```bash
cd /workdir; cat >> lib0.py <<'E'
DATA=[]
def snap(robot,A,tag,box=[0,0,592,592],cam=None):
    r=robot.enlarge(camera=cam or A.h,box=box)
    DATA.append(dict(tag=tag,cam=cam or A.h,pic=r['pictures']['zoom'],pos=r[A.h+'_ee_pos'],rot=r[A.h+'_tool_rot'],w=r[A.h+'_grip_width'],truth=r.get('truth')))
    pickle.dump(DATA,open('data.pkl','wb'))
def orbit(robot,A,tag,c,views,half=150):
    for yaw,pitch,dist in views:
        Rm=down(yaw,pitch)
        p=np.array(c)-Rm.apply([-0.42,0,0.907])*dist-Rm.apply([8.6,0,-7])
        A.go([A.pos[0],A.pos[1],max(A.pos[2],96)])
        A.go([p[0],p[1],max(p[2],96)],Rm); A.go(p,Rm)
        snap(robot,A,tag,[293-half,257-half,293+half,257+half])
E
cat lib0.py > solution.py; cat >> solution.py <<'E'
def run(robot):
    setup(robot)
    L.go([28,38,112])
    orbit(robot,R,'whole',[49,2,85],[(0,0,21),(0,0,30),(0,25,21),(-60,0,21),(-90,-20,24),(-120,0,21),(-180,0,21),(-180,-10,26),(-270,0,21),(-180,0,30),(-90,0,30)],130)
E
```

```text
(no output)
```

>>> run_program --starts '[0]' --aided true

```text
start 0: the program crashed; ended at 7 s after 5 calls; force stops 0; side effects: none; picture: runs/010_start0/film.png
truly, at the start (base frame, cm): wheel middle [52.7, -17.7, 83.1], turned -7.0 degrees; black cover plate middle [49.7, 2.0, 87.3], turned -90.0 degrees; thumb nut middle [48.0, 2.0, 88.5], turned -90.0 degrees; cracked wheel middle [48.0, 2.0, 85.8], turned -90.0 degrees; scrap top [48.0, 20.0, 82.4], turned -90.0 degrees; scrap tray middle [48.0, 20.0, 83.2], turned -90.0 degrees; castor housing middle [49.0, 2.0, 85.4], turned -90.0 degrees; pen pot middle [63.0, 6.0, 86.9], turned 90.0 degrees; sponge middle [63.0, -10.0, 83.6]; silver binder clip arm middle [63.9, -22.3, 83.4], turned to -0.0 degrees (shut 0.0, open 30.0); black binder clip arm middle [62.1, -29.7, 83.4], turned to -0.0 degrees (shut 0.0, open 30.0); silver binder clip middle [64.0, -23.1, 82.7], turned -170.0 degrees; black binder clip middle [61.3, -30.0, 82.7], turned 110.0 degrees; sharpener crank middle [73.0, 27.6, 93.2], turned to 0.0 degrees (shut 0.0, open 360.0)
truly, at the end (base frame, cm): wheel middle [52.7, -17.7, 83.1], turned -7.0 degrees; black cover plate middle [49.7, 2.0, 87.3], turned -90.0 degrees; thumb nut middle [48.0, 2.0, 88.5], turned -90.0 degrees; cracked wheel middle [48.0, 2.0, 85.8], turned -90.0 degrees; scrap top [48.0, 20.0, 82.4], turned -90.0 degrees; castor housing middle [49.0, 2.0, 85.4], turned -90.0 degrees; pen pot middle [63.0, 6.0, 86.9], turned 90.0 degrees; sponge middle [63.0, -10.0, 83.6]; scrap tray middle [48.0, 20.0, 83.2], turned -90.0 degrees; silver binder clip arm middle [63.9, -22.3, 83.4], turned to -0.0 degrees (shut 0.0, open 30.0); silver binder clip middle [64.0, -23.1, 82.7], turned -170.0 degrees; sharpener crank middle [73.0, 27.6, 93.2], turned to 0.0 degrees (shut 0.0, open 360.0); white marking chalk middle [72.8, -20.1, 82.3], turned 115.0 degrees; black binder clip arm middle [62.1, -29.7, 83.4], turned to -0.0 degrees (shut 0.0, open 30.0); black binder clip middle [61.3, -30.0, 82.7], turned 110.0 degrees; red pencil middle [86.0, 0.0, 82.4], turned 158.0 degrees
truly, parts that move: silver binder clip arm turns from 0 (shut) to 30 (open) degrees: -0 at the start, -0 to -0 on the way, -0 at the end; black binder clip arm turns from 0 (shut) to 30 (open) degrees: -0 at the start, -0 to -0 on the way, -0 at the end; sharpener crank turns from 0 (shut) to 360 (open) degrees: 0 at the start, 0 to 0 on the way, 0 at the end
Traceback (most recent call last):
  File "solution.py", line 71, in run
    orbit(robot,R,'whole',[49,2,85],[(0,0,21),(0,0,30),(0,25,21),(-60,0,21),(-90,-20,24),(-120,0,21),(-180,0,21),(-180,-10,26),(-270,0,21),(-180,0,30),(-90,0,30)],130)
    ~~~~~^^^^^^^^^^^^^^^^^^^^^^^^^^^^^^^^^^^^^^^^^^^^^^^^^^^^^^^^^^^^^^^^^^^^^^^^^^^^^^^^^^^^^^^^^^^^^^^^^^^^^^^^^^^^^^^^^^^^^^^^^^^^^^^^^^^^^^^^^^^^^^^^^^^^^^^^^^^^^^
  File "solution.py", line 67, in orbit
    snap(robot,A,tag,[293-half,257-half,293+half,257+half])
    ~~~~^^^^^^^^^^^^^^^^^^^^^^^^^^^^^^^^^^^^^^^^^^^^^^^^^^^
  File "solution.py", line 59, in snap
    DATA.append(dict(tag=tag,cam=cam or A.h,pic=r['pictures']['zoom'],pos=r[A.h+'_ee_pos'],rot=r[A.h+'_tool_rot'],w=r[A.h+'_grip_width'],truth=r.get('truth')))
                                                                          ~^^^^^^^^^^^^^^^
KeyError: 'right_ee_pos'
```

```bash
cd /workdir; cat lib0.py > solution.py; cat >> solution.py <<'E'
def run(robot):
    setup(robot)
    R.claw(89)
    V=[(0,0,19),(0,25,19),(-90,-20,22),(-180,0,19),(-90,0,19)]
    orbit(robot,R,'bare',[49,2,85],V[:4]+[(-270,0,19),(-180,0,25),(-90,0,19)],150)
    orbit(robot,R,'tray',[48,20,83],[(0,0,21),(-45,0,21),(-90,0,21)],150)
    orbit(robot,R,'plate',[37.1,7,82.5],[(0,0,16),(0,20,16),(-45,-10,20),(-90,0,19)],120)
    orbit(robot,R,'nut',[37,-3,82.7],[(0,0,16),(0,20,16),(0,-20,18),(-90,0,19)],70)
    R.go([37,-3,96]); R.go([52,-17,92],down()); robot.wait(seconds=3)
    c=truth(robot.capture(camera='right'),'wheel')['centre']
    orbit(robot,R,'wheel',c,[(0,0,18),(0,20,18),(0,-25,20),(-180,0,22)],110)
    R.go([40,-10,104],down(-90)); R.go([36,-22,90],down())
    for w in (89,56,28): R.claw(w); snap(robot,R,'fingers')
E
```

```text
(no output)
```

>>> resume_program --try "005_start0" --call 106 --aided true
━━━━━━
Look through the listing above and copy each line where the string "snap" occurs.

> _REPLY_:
def snap(robot,A,tag,box=[0,0,592,592],cam=None):
        snap(robot,A,tag,[293-half,257-half,293+half,257+half])
    snap(robot,A,tag,[293-half,257-half,293+half,257+half])
  File "solution.py", line 59, in snap
    for w in (89,56,28): R.claw(w); snap(robot,R,'fingers')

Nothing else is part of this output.